A practical Act 2 playbook you can use this quarter

If you want to move from experimentation to measurable outcomes, start with a structured sequence.

Step 1: Pick one workflow with a clear owner and a measurable constraint

Good candidates:

  • High volume, medium complexity
  • Clear definition of “done”
  • Existing backlog pain
  • Document-heavy with repeatable structure

Examples include support ticket routing, contract redline triage for standard agreements, sales proposal first drafts with compliance checks, or procurement intake paired with supplier risk summaries.

Step 2: Map the workflow as decisions and artifacts

Do not start with prompts. Start with identifying:

  • What decisions occur in the workflow
  • What evidence is required
  • What artifacts must be produced
  • Where operational or regulatory risk lives

You will usually find that the AI should not “answer questions.” It should “produce the next artifact the process needs.”

Step 3: Add routing and guardrails early

Routing helps match tasks to the right level of capability:

  • Smaller models for extraction and classification
  • Stronger reasoning model for complex judgment
  • Human review for high-risk outcomes

Guardrails ensure the system behaves safely and predictably. These typically include policy filters, data boundary enforcement, citation requirements for sourced claims, and safe failure behaviors that escalate uncertain results

Step 4: Build evaluation like you build software tests

Create a structured test set that includes common scenarios, difficult cases, edge conditions, and examples that previously caused failures.

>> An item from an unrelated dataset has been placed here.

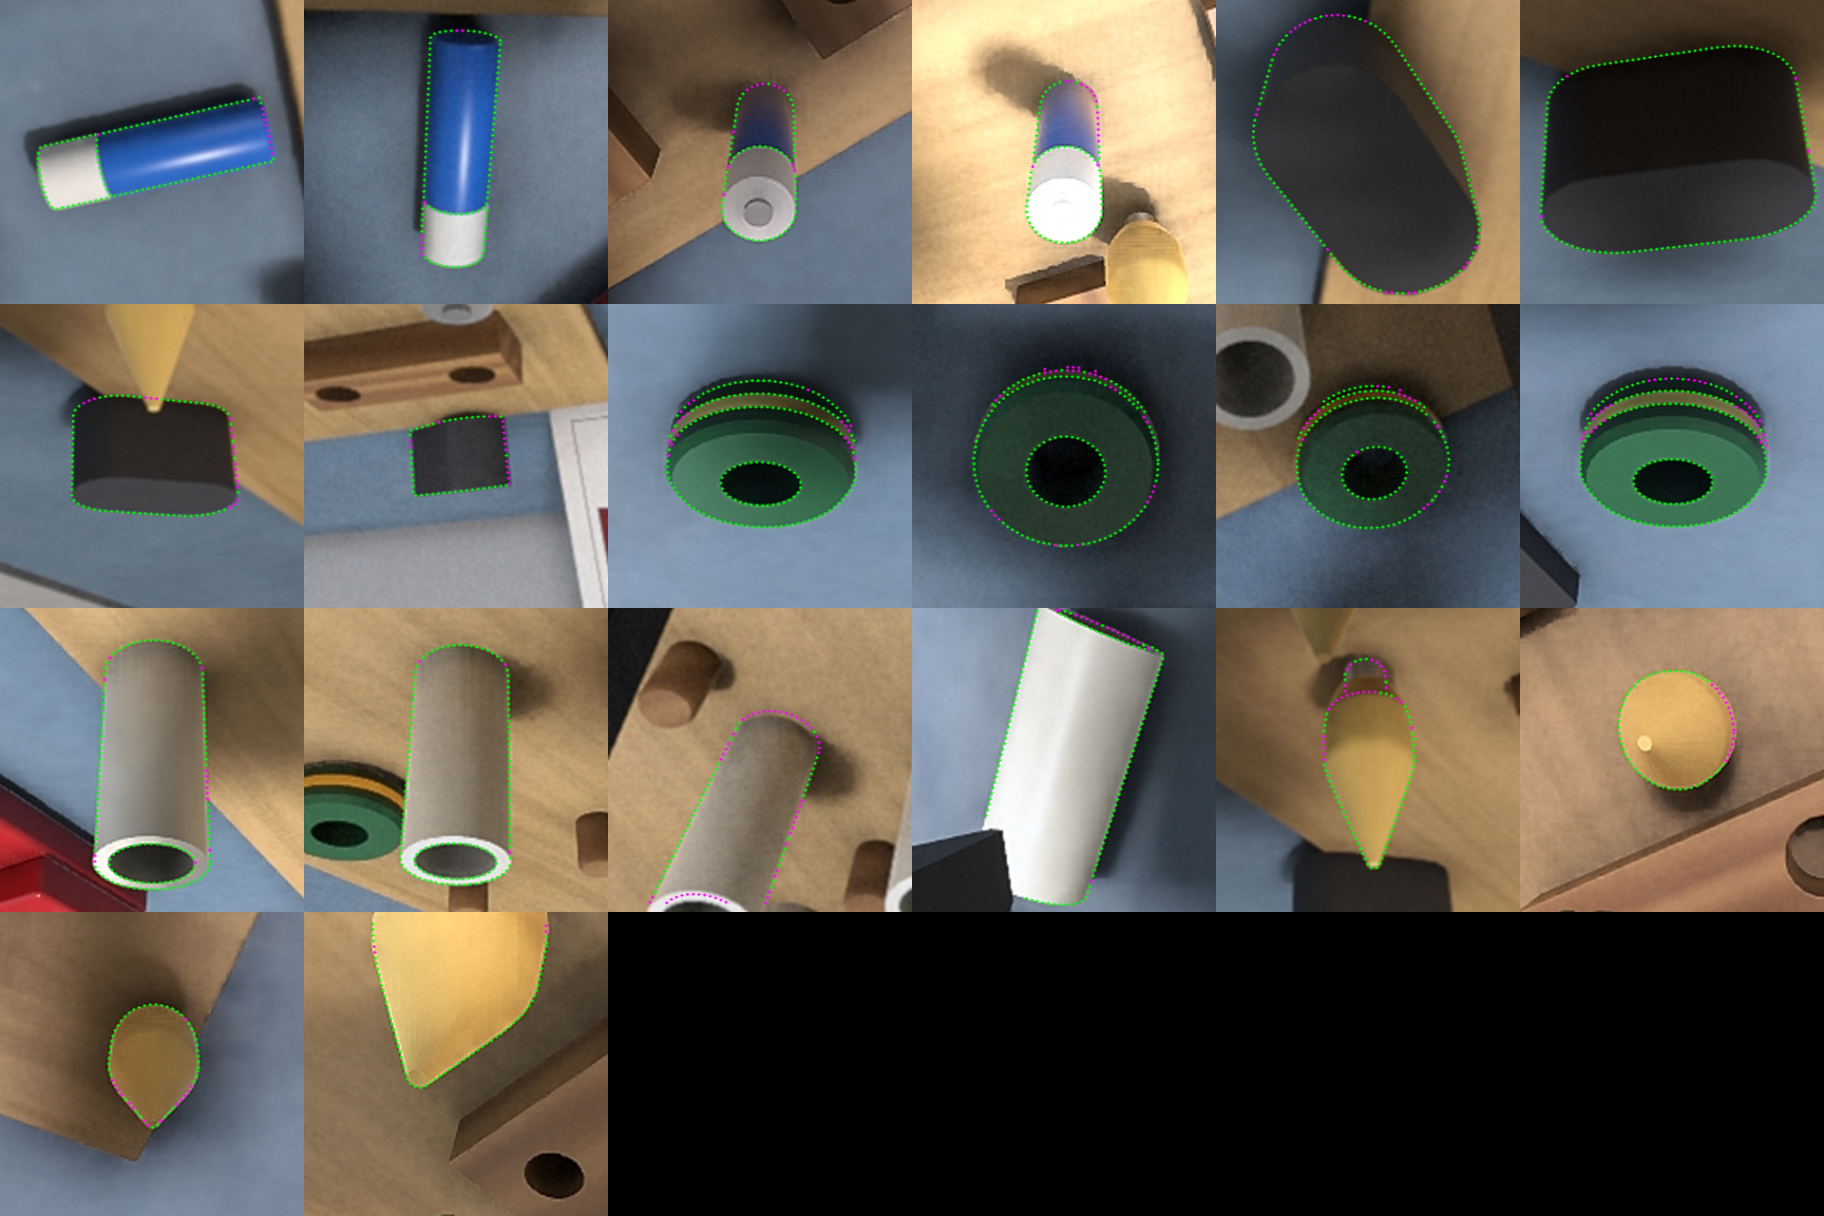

Run this evaluation set every time the system changes. If quality cannot be measured consistently, it cannot be improved.

Step 5: Ship into the system of record

If the work lives in ServiceNow, Salesforce, SharePoint, SAP, or another enterprise platform, deploy the AI capability directly inside that system.

Adoption tends to follow gravity. People rarely want to adopt an entirely new tool if the work already exists somewhere else.

Start With the Workflow, Not the Copilot

If your GenAI strategy starts with “we need a copilot,” you will likely build another chat interface that competes with your own process. If your strategy starts with “we need to remove 20% of cycle time from this workflow without adding risk,” you will design a system people keep using.

Act 2 rewards teams that treat GenAI like product engineering plus process engineering plus governance. That combination takes effort, but it is also where defensible value lives.